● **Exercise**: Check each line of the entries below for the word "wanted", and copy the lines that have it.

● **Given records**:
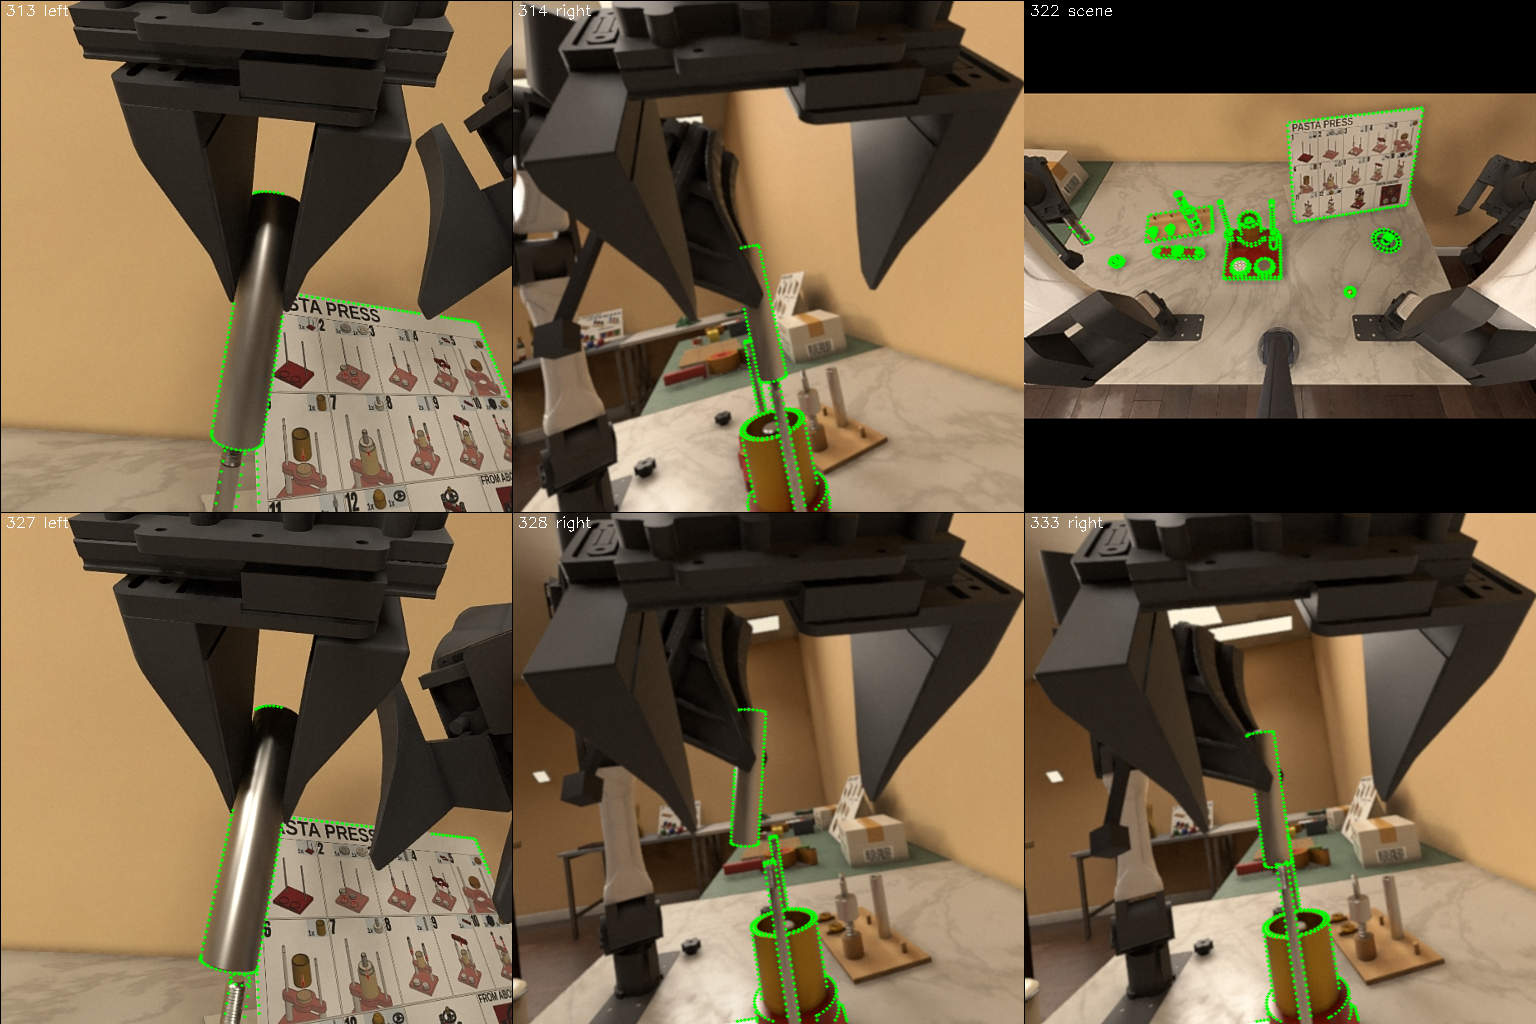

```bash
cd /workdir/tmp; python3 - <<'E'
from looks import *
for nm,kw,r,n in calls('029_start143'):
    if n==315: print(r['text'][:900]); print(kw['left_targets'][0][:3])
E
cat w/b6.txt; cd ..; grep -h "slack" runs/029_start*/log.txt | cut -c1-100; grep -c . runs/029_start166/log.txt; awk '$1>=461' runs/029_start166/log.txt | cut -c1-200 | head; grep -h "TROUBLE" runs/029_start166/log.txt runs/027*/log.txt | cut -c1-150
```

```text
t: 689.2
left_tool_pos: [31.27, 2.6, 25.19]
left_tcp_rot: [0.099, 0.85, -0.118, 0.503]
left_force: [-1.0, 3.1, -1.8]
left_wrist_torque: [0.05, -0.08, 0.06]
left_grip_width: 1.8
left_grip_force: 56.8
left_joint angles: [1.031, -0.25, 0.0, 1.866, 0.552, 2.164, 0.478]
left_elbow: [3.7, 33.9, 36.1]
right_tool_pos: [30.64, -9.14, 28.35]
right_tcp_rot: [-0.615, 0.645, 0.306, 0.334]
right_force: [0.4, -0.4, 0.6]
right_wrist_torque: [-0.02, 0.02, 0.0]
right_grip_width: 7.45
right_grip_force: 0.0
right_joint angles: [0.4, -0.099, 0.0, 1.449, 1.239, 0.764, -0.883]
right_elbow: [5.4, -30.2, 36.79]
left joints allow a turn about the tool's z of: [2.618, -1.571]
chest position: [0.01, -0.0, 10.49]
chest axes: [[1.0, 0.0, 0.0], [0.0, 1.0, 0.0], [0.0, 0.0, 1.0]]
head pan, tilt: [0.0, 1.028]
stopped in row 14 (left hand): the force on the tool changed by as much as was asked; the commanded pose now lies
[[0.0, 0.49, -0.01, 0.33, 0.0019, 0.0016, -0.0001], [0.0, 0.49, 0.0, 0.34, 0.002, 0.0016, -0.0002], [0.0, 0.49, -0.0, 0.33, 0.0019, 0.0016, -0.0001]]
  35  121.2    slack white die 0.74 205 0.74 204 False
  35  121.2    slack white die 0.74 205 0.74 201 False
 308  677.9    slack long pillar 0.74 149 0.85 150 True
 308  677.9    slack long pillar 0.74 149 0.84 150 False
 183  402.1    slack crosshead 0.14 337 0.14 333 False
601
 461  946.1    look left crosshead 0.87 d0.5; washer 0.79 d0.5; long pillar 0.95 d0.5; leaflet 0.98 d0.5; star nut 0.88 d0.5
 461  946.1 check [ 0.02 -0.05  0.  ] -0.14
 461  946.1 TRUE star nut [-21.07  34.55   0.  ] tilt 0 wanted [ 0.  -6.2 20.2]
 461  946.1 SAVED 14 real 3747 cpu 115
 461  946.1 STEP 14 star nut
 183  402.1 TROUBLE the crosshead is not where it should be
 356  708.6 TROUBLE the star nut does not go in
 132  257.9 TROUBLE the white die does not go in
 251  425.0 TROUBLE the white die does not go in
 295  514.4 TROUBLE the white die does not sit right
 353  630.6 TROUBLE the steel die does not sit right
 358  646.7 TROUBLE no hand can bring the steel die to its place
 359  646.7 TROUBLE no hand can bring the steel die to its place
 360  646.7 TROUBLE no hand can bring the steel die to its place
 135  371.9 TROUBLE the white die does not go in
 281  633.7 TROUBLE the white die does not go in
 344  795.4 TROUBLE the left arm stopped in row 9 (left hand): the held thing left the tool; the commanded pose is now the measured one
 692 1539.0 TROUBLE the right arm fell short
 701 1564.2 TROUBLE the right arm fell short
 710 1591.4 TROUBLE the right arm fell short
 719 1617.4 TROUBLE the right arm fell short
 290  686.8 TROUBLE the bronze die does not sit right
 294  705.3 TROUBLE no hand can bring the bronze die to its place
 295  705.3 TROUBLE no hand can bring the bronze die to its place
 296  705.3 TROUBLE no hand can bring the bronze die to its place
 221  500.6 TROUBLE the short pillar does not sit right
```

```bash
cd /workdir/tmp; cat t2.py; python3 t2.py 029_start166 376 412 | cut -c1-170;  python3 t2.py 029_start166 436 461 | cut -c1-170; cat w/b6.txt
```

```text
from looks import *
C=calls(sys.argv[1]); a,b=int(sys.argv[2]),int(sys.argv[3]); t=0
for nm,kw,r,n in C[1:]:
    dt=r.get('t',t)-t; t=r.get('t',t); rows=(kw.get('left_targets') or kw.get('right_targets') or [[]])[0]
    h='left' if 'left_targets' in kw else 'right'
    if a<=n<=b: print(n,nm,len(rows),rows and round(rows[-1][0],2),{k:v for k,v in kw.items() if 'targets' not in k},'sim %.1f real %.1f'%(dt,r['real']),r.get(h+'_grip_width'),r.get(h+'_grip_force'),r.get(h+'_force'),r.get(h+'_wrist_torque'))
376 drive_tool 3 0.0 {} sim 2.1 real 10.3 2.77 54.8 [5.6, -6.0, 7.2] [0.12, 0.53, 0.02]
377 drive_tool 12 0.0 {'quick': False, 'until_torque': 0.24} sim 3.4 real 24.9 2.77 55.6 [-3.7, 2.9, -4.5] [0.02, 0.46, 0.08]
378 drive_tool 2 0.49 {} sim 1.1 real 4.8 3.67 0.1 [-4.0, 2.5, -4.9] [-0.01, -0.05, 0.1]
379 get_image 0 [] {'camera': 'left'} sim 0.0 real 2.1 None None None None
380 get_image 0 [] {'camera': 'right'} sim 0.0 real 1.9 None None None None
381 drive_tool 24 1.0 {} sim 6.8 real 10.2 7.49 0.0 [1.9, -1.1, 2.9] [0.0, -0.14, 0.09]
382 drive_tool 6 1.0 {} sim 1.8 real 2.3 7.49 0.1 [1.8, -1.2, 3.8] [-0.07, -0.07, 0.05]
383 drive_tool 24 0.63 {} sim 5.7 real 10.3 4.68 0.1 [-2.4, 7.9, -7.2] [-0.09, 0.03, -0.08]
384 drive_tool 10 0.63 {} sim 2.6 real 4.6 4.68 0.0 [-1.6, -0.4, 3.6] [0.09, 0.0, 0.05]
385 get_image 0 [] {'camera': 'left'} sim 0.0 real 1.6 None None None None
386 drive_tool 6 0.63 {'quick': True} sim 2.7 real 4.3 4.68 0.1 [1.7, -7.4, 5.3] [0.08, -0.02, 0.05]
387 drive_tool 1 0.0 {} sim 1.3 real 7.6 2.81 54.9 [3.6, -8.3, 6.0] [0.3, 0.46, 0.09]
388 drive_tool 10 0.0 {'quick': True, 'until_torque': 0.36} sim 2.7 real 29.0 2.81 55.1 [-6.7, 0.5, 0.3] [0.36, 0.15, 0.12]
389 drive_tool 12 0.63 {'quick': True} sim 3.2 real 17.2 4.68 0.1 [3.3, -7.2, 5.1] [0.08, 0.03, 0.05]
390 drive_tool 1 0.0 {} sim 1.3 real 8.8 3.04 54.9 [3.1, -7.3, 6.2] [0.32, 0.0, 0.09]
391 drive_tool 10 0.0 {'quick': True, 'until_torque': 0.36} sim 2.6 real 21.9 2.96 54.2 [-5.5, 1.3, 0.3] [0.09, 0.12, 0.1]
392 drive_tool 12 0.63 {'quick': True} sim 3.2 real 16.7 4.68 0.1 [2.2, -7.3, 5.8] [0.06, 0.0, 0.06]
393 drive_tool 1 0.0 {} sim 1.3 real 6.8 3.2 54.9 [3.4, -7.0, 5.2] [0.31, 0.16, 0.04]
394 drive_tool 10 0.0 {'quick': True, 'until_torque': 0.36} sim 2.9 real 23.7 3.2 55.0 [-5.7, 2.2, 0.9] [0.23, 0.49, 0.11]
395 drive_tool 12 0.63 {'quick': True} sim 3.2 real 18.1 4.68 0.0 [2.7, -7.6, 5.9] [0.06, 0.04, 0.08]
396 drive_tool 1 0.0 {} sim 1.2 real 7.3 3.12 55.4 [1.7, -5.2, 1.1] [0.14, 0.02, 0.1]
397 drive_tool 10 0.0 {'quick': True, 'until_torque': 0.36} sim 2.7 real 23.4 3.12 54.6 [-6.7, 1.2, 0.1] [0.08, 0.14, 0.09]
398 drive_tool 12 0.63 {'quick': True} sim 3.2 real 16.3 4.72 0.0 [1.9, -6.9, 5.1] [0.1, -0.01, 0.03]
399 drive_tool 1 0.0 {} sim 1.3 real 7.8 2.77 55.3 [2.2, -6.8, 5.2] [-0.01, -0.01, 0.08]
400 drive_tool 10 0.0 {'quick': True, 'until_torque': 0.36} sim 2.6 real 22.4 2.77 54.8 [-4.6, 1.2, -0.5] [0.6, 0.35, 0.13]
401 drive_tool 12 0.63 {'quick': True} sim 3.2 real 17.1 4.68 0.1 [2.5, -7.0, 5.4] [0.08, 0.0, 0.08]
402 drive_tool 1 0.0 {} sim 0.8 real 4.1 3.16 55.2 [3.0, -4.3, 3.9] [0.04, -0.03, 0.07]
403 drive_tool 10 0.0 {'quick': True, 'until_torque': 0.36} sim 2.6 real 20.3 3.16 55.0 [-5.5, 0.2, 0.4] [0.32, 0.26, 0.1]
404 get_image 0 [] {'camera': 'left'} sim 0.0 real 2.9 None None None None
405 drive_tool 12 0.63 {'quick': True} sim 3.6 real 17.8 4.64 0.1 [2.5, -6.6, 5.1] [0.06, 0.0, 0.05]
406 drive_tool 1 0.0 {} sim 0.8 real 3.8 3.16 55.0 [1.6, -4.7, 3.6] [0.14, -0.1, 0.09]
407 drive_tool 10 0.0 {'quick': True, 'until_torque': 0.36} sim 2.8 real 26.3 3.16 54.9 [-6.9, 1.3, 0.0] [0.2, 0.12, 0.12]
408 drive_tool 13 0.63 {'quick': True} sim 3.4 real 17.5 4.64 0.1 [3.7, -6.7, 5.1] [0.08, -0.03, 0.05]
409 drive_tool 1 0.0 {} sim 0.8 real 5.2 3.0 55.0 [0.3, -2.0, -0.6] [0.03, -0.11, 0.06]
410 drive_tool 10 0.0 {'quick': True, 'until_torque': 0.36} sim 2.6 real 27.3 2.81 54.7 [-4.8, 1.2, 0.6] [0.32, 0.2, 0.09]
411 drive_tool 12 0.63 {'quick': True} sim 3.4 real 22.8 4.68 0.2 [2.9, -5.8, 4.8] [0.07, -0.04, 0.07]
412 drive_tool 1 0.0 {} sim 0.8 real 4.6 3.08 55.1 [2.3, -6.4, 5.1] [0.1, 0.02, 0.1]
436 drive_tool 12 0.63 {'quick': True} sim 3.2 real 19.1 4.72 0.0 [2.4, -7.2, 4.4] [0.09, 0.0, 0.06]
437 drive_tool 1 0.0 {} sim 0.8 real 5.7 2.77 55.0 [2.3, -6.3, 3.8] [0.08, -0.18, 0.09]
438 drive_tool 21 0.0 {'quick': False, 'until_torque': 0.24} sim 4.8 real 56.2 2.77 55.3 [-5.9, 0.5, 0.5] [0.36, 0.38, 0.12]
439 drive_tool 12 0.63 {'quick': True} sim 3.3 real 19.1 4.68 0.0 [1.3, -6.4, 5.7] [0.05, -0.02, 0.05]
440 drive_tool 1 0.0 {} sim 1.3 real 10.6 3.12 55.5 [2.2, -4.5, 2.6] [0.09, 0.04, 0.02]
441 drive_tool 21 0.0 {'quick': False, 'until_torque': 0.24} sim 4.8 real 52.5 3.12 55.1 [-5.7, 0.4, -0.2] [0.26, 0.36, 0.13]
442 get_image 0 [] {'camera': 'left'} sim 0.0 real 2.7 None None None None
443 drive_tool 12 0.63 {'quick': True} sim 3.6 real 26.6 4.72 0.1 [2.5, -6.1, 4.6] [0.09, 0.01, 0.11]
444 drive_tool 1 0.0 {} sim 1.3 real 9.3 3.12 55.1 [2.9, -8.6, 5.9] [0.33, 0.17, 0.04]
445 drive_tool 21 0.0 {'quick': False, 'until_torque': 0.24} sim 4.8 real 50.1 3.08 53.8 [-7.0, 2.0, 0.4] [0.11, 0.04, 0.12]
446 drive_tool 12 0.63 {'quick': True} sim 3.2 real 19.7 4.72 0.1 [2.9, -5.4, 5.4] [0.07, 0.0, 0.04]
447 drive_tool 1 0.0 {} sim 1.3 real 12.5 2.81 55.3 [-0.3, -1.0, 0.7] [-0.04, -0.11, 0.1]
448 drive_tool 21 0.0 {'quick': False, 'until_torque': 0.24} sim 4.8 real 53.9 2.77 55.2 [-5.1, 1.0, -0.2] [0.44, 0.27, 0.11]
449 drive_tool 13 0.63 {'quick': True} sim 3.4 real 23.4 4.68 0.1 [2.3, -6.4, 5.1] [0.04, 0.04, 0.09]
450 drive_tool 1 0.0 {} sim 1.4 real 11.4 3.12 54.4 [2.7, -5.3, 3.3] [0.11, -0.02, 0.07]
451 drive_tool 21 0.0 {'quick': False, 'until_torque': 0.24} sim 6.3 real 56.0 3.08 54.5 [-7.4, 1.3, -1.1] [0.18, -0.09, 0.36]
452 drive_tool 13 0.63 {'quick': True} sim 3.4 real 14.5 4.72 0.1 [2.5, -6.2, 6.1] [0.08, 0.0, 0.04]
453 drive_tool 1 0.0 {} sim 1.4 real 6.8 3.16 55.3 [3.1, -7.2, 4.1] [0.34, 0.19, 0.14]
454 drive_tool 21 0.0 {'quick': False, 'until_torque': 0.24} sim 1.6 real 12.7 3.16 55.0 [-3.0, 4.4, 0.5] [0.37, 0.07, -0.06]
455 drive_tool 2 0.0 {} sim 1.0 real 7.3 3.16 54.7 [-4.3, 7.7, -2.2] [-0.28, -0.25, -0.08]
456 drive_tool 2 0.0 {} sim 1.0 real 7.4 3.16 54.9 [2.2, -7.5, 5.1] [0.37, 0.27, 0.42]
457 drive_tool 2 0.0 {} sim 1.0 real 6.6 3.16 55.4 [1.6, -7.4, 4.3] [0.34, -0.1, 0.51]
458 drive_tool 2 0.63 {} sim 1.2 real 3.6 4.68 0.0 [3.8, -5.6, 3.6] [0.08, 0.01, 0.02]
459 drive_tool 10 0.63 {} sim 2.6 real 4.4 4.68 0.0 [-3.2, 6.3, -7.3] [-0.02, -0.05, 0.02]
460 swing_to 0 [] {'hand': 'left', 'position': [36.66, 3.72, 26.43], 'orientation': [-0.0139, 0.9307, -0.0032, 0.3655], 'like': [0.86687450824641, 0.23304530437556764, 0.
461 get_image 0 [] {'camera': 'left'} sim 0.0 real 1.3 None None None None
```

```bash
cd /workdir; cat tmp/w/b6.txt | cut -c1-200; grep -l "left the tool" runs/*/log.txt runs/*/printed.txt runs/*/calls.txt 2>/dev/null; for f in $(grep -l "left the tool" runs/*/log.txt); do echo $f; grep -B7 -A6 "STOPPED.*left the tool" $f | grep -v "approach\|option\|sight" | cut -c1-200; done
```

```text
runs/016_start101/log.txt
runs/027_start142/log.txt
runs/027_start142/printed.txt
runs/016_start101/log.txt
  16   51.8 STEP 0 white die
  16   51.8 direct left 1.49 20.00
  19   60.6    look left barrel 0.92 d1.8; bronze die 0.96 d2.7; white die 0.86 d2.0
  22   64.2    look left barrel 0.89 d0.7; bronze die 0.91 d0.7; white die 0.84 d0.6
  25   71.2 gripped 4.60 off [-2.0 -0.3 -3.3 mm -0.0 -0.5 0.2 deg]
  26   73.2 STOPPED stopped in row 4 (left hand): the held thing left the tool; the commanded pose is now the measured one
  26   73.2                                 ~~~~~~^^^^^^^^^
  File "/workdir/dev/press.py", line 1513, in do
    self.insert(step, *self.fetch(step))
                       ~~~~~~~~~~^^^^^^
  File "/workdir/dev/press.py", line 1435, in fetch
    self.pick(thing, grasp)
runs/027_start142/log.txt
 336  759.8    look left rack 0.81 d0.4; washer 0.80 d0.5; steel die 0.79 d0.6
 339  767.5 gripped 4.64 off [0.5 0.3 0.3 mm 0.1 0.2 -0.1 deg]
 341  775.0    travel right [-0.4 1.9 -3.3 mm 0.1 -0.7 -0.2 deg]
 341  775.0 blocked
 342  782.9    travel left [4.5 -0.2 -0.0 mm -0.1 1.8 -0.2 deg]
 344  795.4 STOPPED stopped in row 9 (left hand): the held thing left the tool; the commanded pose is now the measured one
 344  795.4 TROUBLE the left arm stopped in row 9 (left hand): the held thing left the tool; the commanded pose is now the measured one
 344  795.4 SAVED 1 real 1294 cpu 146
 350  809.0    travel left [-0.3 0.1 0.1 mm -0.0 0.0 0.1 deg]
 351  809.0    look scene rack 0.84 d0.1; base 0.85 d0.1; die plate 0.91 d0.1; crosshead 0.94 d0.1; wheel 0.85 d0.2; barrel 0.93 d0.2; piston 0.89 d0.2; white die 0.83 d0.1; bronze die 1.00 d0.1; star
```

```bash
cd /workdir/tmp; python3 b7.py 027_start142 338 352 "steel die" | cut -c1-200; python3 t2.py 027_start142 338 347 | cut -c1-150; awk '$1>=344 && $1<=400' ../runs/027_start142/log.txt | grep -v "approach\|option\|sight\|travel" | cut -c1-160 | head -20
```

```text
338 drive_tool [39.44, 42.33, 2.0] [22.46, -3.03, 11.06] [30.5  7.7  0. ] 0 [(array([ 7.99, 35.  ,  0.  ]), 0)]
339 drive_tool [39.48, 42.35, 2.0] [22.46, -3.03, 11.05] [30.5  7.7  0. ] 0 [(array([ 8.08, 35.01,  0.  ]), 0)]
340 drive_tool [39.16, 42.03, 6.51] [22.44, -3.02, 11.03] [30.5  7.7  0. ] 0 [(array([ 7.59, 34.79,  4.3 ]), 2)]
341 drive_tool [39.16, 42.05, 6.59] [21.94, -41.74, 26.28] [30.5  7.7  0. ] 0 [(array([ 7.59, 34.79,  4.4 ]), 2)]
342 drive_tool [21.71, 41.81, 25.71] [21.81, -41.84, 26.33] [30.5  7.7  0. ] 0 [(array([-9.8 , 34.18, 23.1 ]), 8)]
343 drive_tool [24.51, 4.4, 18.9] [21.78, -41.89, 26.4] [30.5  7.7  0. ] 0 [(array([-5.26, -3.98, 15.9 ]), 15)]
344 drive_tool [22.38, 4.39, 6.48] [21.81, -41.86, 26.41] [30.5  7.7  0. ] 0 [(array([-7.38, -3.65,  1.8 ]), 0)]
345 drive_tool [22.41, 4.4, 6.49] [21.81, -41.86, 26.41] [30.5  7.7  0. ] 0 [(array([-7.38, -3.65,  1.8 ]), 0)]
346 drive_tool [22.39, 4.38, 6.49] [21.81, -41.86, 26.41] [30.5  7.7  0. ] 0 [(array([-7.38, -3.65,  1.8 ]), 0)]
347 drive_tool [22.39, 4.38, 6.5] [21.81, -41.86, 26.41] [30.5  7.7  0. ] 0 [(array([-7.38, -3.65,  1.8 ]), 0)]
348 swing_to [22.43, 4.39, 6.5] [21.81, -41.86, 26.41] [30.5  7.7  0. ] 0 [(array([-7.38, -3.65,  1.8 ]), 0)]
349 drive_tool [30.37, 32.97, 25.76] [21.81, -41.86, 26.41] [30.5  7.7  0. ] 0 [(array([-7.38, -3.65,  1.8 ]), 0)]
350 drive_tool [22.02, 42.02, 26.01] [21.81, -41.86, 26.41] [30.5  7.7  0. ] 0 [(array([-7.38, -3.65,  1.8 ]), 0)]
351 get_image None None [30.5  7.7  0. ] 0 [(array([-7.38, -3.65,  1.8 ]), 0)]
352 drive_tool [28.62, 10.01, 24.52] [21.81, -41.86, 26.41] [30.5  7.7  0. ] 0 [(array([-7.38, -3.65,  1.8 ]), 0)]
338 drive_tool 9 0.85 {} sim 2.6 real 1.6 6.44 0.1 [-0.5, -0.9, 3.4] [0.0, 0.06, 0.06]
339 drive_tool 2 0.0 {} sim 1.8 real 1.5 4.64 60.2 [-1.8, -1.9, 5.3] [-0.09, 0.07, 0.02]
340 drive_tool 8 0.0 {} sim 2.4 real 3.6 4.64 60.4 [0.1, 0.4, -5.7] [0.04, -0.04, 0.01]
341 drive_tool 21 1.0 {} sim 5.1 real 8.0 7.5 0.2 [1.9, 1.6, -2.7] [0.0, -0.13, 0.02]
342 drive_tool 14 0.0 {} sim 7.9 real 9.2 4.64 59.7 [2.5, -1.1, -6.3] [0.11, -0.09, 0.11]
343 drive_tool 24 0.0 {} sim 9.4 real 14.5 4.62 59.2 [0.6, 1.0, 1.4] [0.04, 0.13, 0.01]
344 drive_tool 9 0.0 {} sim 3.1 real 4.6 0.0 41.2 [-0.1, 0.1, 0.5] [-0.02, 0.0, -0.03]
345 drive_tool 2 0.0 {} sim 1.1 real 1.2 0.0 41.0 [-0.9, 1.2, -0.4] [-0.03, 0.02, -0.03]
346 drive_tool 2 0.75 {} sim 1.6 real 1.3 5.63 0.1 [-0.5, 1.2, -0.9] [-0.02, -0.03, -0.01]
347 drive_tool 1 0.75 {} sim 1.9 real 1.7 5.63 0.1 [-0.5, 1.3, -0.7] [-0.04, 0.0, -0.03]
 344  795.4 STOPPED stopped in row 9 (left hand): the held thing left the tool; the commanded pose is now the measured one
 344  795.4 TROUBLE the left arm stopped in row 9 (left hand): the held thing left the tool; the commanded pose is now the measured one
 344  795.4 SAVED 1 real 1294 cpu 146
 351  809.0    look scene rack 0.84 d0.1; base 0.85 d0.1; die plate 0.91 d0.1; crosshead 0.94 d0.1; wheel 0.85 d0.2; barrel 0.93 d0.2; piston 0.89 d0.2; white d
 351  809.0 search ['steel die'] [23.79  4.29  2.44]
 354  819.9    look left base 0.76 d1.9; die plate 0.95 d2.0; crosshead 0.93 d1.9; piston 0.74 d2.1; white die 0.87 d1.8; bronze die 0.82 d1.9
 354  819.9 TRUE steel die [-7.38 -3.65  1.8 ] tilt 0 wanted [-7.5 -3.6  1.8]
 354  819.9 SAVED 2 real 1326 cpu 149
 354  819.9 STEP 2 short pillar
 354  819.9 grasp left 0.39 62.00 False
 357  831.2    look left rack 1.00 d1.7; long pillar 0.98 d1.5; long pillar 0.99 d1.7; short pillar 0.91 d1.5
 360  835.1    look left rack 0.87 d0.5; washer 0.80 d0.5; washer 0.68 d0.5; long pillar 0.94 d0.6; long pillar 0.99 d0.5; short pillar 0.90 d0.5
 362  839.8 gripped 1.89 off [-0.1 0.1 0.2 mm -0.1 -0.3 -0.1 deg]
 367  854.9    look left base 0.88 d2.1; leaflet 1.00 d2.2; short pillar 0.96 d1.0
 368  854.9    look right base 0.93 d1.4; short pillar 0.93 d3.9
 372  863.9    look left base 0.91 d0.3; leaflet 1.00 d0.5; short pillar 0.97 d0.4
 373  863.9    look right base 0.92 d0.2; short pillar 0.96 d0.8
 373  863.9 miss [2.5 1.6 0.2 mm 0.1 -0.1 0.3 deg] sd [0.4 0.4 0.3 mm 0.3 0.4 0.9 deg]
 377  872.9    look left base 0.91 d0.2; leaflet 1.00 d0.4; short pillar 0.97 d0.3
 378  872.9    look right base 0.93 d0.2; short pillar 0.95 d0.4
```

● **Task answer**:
 461  946.1 TRUE star nut [-21.07  34.55   0.  ] tilt 0 wanted [ 0.  -6.2 20.2]
 354  819.9 TRUE steel die [-7.38 -3.65  1.8 ] tilt 0 wanted [-7.5 -3.6  1.8]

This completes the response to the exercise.